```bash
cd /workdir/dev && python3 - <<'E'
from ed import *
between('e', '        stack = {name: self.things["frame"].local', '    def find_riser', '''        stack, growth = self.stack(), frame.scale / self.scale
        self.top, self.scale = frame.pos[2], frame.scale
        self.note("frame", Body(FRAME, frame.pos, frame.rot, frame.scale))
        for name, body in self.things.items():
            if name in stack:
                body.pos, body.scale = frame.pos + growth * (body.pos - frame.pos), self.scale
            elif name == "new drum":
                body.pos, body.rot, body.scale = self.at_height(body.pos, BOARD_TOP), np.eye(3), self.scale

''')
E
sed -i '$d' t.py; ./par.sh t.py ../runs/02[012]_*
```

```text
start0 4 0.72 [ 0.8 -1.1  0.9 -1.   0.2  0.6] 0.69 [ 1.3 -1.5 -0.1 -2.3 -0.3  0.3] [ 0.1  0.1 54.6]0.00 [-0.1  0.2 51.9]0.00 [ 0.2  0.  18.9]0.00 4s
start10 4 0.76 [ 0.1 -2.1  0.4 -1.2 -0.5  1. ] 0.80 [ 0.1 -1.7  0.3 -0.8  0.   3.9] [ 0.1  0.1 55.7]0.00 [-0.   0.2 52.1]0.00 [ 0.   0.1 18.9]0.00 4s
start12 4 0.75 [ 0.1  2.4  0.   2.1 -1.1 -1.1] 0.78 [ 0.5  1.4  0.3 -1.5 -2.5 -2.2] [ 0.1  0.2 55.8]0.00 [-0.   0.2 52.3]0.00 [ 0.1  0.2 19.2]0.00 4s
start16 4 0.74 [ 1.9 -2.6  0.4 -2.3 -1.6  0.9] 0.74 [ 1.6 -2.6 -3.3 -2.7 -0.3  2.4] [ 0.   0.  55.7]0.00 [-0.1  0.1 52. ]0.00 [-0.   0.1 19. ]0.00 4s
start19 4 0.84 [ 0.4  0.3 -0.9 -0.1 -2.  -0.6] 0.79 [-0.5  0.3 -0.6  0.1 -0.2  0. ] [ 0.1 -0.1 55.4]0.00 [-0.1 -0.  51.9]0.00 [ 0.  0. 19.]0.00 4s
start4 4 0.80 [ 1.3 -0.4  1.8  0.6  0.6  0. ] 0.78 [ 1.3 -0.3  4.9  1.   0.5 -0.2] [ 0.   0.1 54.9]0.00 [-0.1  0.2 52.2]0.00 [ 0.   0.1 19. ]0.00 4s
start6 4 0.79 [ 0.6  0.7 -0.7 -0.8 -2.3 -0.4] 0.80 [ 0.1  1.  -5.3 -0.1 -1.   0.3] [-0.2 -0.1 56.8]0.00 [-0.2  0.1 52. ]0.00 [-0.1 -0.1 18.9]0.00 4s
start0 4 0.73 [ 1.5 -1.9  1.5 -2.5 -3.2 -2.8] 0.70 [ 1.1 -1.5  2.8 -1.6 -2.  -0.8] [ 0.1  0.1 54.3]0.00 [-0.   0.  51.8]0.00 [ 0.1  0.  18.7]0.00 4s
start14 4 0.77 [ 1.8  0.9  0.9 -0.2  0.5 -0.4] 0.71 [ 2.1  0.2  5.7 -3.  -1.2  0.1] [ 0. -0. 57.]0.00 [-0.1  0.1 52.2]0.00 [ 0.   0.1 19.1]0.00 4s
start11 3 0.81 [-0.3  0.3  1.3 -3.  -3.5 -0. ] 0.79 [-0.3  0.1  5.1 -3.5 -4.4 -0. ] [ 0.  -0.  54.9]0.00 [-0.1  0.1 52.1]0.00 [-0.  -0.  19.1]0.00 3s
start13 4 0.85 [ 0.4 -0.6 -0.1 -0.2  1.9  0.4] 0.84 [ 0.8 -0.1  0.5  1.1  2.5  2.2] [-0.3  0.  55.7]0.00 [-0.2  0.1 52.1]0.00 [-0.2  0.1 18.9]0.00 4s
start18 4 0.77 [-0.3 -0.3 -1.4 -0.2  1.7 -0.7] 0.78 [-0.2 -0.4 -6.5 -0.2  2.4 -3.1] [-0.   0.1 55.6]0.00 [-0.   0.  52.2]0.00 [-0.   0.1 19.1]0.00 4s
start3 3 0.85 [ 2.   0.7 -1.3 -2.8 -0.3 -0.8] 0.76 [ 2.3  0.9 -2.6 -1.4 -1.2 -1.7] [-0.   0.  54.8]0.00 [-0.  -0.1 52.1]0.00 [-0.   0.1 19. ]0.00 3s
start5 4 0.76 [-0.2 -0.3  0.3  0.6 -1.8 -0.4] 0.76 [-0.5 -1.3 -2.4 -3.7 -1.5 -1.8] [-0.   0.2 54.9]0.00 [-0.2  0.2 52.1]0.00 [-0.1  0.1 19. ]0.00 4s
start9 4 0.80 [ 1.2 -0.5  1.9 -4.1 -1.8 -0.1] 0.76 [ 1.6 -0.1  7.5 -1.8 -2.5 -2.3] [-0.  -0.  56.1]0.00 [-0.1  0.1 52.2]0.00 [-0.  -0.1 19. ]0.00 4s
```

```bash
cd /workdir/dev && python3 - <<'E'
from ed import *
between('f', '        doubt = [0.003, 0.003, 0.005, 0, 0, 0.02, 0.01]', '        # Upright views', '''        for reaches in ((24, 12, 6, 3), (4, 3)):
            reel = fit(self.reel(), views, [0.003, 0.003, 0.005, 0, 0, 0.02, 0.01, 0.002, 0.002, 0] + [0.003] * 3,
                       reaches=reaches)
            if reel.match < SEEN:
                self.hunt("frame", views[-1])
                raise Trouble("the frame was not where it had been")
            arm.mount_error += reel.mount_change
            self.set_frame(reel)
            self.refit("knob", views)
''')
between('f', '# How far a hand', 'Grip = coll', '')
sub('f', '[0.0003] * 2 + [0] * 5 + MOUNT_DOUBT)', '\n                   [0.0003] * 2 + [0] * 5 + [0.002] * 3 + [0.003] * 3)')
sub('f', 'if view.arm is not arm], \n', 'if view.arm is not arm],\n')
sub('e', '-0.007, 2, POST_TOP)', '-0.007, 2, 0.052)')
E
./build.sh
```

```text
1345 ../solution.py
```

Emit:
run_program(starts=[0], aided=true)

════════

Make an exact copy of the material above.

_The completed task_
```bash
cd /workdir/dev && python3 - <<'E'
from ed import *
between('e', '        stack = {name: self.things["frame"].local', '    def find_riser', '''        stack, growth = self.stack(), frame.scale / self.scale
        self.top, self.scale = frame.pos[2], frame.scale
        self.note("frame", Body(FRAME, frame.pos, frame.rot, frame.scale))
        for name, body in self.things.items():
            if name in stack:
                body.pos, body.scale = frame.pos + growth * (body.pos - frame.pos), self.scale
            elif name == "new drum":
                body.pos, body.rot, body.scale = self.at_height(body.pos, BOARD_TOP), np.eye(3), self.scale

''')
E
sed -i '$d' t.py; ./par.sh t.py ../runs/02[012]_*
```

```text
start0 4 0.72 [ 0.8 -1.1  0.9 -1.   0.2  0.6] 0.69 [ 1.3 -1.5 -0.1 -2.3 -0.3  0.3] [ 0.1  0.1 54.6]0.00 [-0.1  0.2 51.9]0.00 [ 0.2  0.  18.9]0.00 4s
start10 4 0.76 [ 0.1 -2.1  0.4 -1.2 -0.5  1. ] 0.80 [ 0.1 -1.7  0.3 -0.8  0.   3.9] [ 0.1  0.1 55.7]0.00 [-0.   0.2 52.1]0.00 [ 0.   0.1 18.9]0.00 4s
start12 4 0.75 [ 0.1  2.4  0.   2.1 -1.1 -1.1] 0.78 [ 0.5  1.4  0.3 -1.5 -2.5 -2.2] [ 0.1  0.2 55.8]0.00 [-0.   0.2 52.3]0.00 [ 0.1  0.2 19.2]0.00 4s
start16 4 0.74 [ 1.9 -2.6  0.4 -2.3 -1.6  0.9] 0.74 [ 1.6 -2.6 -3.3 -2.7 -0.3  2.4] [ 0.   0.  55.7]0.00 [-0.1  0.1 52. ]0.00 [-0.   0.1 19. ]0.00 4s
start19 4 0.84 [ 0.4  0.3 -0.9 -0.1 -2.  -0.6] 0.79 [-0.5  0.3 -0.6  0.1 -0.2  0. ] [ 0.1 -0.1 55.4]0.00 [-0.1 -0.  51.9]0.00 [ 0.  0. 19.]0.00 4s
start4 4 0.80 [ 1.3 -0.4  1.8  0.6  0.6  0. ] 0.78 [ 1.3 -0.3  4.9  1.   0.5 -0.2] [ 0.   0.1 54.9]0.00 [-0.1  0.2 52.2]0.00 [ 0.   0.1 19. ]0.00 4s
start6 4 0.79 [ 0.6  0.7 -0.7 -0.8 -2.3 -0.4] 0.80 [ 0.1  1.  -5.3 -0.1 -1.   0.3] [-0.2 -0.1 56.8]0.00 [-0.2  0.1 52. ]0.00 [-0.1 -0.1 18.9]0.00 4s
start0 4 0.73 [ 1.5 -1.9  1.5 -2.5 -3.2 -2.8] 0.70 [ 1.1 -1.5  2.8 -1.6 -2.  -0.8] [ 0.1  0.1 54.3]0.00 [-0.   0.  51.8]0.00 [ 0.1  0.  18.7]0.00 4s
start14 4 0.77 [ 1.8  0.9  0.9 -0.2  0.5 -0.4] 0.71 [ 2.1  0.2  5.7 -3.  -1.2  0.1] [ 0. -0. 57.]0.00 [-0.1  0.1 52.2]0.00 [ 0.   0.1 19.1]0.00 4s
start11 3 0.81 [-0.3  0.3  1.3 -3.  -3.5 -0. ] 0.79 [-0.3  0.1  5.1 -3.5 -4.4 -0. ] [ 0.  -0.  54.9]0.00 [-0.1  0.1 52.1]0.00 [-0.  -0.  19.1]0.00 3s
start13 4 0.85 [ 0.4 -0.6 -0.1 -0.2  1.9  0.4] 0.84 [ 0.8 -0.1  0.5  1.1  2.5  2.2] [-0.3  0.  55.7]0.00 [-0.2  0.1 52.1]0.00 [-0.2  0.1 18.9]0.00 4s
start18 4 0.77 [-0.3 -0.3 -1.4 -0.2  1.7 -0.7] 0.78 [-0.2 -0.4 -6.5 -0.2  2.4 -3.1] [-0.   0.1 55.6]0.00 [-0.   0.  52.2]0.00 [-0.   0.1 19.1]0.00 4s
start3 3 0.85 [ 2.   0.7 -1.3 -2.8 -0.3 -0.8] 0.76 [ 2.3  0.9 -2.6 -1.4 -1.2 -1.7] [-0.   0.  54.8]0.00 [-0.  -0.1 52.1]0.00 [-0.   0.1 19. ]0.00 3s
start5 4 0.76 [-0.2 -0.3  0.3  0.6 -1.8 -0.4] 0.76 [-0.5 -1.3 -2.4 -3.7 -1.5 -1.8] [-0.   0.2 54.9]0.00 [-0.2  0.2 52.1]0.00 [-0.1  0.1 19. ]0.00 4s
start9 4 0.80 [ 1.2 -0.5  1.9 -4.1 -1.8 -0.1] 0.76 [ 1.6 -0.1  7.5 -1.8 -2.5 -2.3] [-0.  -0.  56.1]0.00 [-0.1  0.1 52.2]0.00 [-0.  -0.1 19. ]0.00 4s
```

```bash
cd /workdir/dev && python3 - <<'E'
from ed import *
between('f', '        doubt = [0.003, 0.003, 0.005, 0, 0, 0.02, 0.01]', '        # Upright views', '''        for reaches in ((24, 12, 6, 3), (4, 3)):
            reel = fit(self.reel(), views, [0.003, 0.003, 0.005, 0, 0, 0.02, 0.01, 0.002, 0.002, 0] + [0.003] * 3,
                       reaches=reaches)
            if reel.match < SEEN:
                self.hunt("frame", views[-1])
                raise Trouble("the frame was not where it had been")
            arm.mount_error += reel.mount_change
            self.set_frame(reel)
            self.refit("knob", views)
''')
between('f', '# How far a hand', 'Grip = coll', '')
sub('f', '[0.0003] * 2 + [0] * 5 + MOUNT_DOUBT)', '\n                   [0.0003] * 2 + [0] * 5 + [0.002] * 3 + [0.003] * 3)')
sub('f', 'if view.arm is not arm], \n', 'if view.arm is not arm],\n')
sub('e', '-0.007, 2, POST_TOP)', '-0.007, 2, 0.052)')
E
./build.sh
```

```text
1345 ../solution.py
```

Emit:
run_program(starts=[0], aided=true)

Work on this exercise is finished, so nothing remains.